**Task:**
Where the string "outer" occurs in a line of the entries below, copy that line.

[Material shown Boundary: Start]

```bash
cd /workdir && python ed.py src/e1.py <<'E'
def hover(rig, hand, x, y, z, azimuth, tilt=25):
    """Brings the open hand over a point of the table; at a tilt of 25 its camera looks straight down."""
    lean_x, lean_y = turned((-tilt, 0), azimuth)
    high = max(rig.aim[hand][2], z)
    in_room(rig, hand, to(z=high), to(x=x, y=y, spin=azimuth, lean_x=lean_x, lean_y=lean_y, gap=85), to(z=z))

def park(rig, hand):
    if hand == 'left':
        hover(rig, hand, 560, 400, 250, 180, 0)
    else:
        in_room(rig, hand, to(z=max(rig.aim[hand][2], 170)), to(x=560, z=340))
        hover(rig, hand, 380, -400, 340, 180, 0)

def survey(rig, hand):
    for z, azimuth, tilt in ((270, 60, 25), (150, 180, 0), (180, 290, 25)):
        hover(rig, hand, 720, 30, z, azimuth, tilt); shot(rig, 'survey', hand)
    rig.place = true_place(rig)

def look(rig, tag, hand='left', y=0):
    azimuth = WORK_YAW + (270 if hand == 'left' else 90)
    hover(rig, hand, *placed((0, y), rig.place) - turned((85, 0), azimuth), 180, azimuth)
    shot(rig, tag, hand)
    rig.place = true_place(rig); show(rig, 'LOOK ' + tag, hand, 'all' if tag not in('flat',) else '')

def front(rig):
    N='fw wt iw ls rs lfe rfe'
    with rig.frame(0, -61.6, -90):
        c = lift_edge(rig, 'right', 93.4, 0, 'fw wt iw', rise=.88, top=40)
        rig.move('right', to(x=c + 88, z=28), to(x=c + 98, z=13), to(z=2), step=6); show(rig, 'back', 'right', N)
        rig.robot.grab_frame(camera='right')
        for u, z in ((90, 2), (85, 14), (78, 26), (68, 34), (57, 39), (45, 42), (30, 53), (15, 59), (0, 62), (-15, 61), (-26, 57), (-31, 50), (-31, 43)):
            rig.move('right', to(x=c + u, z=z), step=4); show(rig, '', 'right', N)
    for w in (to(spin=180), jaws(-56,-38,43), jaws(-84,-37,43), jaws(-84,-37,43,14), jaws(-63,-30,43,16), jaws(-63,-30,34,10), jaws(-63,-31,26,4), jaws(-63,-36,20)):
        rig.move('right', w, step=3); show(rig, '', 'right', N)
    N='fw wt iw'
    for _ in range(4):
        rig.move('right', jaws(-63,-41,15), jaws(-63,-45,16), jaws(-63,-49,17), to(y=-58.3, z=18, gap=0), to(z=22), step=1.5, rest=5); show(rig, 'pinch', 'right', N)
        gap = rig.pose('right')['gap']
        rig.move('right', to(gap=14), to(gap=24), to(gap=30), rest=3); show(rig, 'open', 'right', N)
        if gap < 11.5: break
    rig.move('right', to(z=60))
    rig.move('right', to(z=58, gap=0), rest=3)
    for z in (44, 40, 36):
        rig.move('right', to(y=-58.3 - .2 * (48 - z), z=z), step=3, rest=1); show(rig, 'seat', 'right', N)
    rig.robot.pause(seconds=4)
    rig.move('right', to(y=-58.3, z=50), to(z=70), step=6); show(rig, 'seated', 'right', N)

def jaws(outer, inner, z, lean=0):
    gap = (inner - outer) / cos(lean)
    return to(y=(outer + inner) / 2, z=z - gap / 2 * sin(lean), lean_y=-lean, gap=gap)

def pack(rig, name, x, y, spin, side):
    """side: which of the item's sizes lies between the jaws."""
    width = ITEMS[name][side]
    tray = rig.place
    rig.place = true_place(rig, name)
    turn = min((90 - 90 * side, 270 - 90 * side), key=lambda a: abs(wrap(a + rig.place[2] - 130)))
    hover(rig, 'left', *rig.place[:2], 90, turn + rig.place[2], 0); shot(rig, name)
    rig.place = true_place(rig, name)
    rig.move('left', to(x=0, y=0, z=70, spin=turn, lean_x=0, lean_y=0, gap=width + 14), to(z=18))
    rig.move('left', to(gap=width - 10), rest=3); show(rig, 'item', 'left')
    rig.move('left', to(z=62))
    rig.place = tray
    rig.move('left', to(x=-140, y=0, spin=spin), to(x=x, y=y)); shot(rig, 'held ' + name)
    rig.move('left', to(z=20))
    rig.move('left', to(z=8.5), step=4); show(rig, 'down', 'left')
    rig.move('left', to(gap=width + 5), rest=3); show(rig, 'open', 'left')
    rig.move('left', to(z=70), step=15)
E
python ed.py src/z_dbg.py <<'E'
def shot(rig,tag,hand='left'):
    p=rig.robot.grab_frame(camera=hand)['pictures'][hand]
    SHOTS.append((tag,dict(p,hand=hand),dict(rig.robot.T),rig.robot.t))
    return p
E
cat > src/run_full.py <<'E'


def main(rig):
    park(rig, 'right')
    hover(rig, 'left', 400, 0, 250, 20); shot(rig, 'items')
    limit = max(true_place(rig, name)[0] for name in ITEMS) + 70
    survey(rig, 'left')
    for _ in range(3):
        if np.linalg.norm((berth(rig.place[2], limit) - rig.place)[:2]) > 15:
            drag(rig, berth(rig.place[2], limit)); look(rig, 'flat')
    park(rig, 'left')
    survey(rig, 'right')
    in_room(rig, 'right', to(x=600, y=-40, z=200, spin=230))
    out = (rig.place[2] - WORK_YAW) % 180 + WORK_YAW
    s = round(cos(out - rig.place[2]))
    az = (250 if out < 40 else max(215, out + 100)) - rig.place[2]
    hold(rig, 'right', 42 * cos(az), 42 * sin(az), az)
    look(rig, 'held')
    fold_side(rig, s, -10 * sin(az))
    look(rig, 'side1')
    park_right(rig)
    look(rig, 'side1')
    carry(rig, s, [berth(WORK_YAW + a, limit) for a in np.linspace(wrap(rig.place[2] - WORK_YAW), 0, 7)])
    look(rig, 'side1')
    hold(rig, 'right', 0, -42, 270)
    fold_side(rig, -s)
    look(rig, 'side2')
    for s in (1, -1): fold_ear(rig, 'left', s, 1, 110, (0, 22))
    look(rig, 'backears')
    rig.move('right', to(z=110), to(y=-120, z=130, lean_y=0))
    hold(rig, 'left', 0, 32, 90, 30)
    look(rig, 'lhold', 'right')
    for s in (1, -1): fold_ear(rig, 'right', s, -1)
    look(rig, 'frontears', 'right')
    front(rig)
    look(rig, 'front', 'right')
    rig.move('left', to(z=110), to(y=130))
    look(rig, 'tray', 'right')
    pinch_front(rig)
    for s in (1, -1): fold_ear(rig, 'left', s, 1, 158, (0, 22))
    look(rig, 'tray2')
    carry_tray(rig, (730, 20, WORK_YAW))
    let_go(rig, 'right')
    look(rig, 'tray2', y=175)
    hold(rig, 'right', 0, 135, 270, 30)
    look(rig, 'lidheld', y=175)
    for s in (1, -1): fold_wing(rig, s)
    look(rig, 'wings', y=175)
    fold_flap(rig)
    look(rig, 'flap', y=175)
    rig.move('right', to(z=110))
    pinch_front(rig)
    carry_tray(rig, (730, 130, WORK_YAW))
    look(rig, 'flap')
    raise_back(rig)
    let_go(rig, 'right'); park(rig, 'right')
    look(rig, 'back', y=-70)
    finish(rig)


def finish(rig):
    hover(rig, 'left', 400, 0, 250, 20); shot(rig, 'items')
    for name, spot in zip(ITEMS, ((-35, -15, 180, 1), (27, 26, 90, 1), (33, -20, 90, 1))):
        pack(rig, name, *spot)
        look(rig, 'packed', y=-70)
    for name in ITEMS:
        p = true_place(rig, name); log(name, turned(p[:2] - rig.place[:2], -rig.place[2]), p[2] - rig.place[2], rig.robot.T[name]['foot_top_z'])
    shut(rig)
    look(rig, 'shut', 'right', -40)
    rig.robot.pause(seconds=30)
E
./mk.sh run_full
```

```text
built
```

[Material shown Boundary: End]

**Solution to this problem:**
def jaws(outer, inner, z, lean=0):
    gap = (inner - outer) / cos(lean)
    return to(y=(outer + inner) / 2, z=z - gap / 2 * sin(lean), lean_y=-lean, gap=gap)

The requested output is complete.